A STENCH IN WASHINGTON
There is a smell in Washington that no amount of disinfectant can kill. It is the odor of permanent power. It smells like cologne poured over panic, like old money stuffed into new suits, like sweat drying under television lights while men grin into cameras and swear they are saving the Republic.
Donald Trump did not invent the smell. He simply sprayed it with gasoline and called it freedom.
He came roaring back into the White House like a man who had once burned down a casino and decided to try it again with the country. The hair was the same monument to denial. The rallies were the same carnival of grievance and red hats and fevered applause. But the stakes were heavier this time. The second act is always darker because the joke has worn off.
What remains is appetite.
His administration is a collection of loyalists, cable-news gladiators, and bureaucratic pit bulls who speak in the language of patriotism while gnawing on the bones of public trust. They call themselves fighters. They posture as rebels. But they occupy the most powerful offices on earth. Rebels do not command aircraft carriers. Rebels do not appoint Supreme Court justices. Rebels do not dine with billionaires who own half the farmland in Iowa.
This is not rebellion. It is regime maintenance with better branding.
And then there is the ghost in the room.
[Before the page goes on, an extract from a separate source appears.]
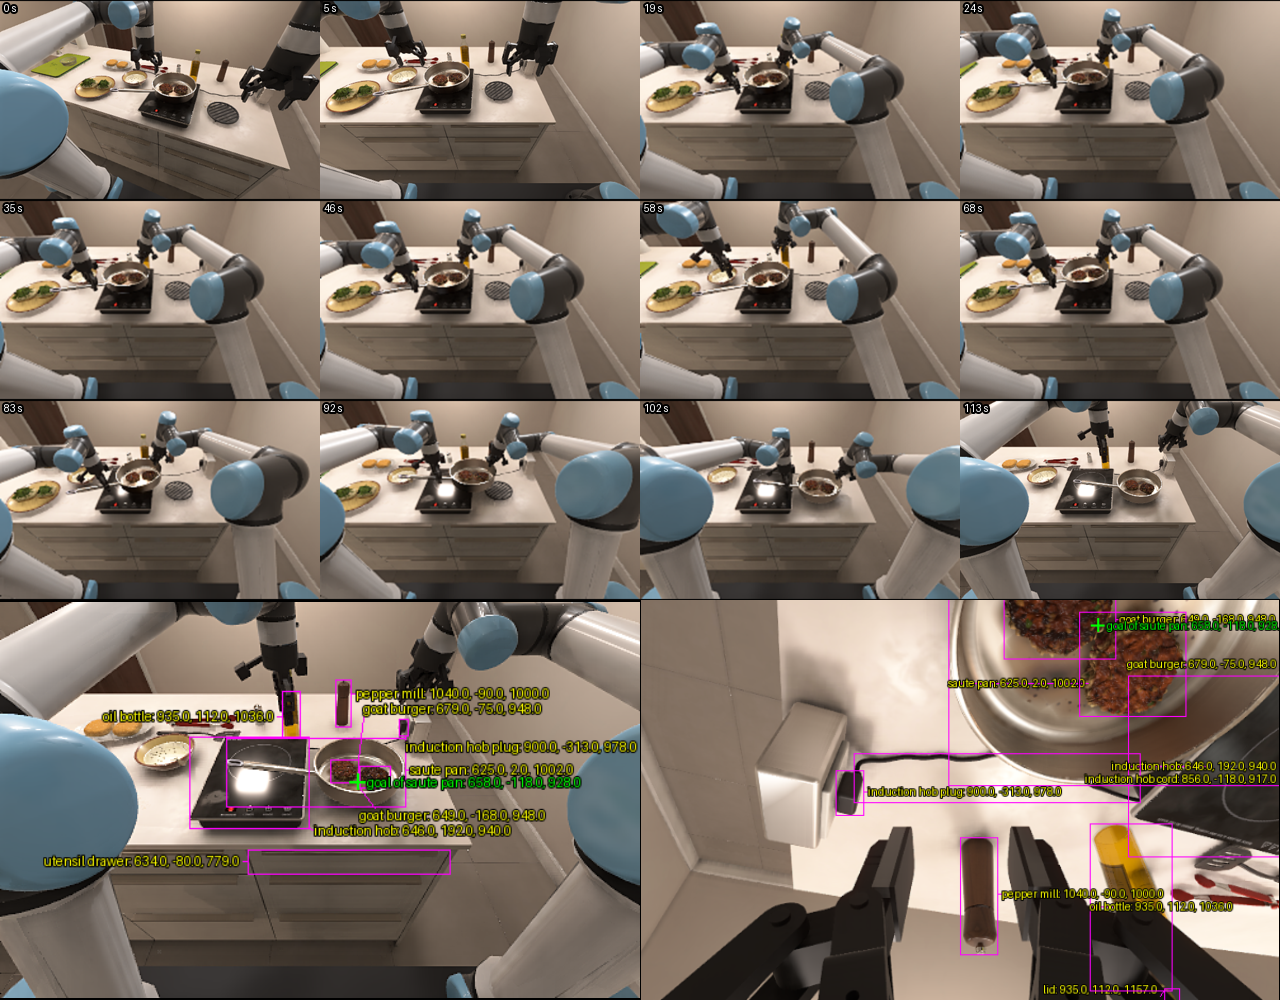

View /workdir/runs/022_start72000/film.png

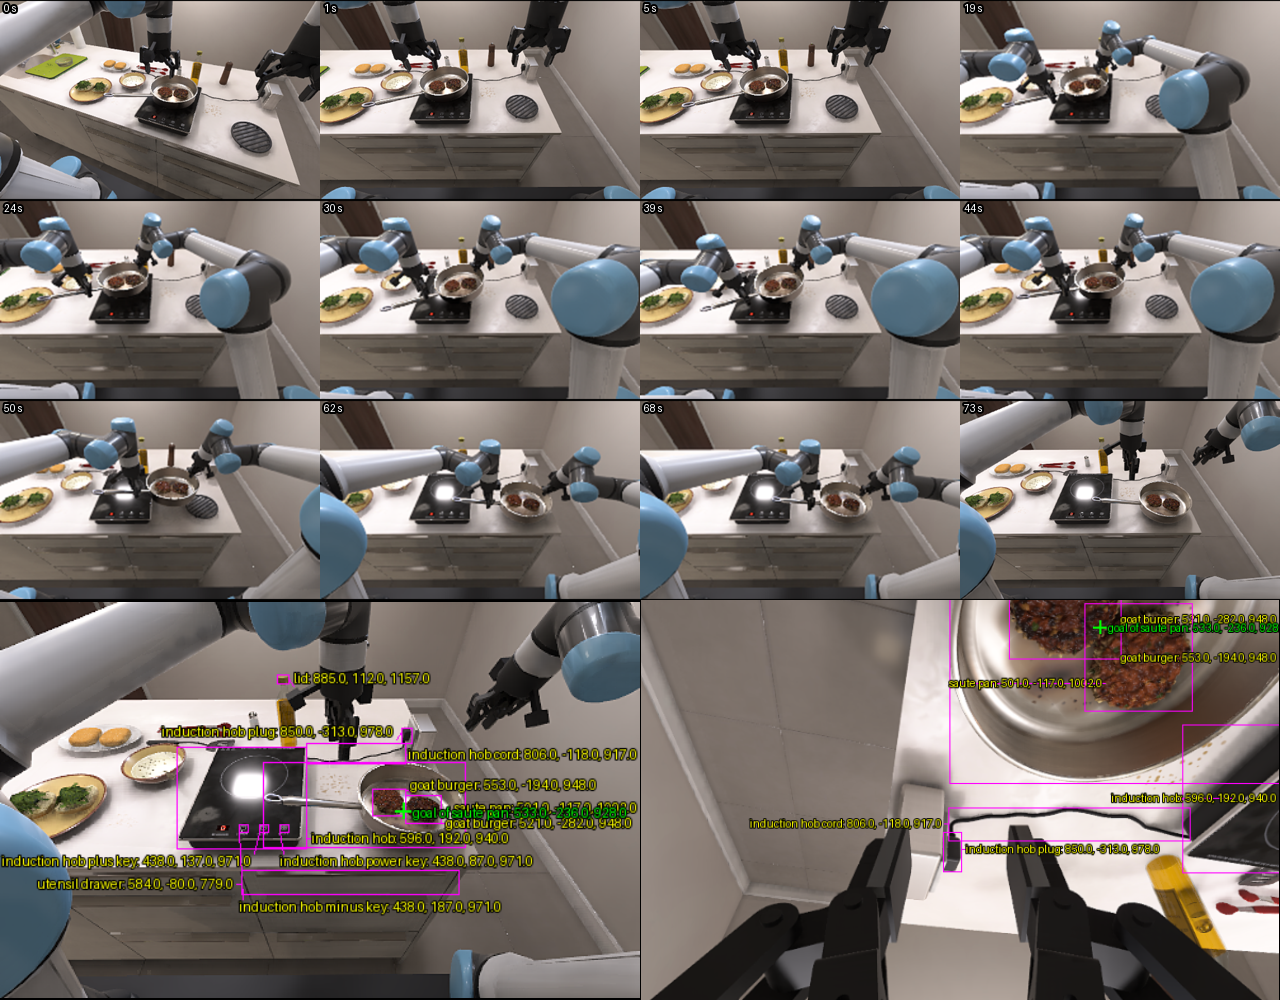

The name that hovers over cocktail parties and Senate hearings like a mosquito that will not die. Jeffrey Epstein. The financier who was somehow everywhere and nowhere at once. The man who managed to collect presidents, princes, CEOs, academics, and assorted moral crusaders as if they were baseball cards.
The Epstein saga is not just about crimes, although the crimes are monstrous. It is about the ecosystem that allowed them to fester. It is about how a man with the right connections can orbit the highest levels of power for years while victims scream into a void. It is about plea deals whispered behind courthouse doors and documents sealed with the kind of urgency normally reserved for nuclear codes.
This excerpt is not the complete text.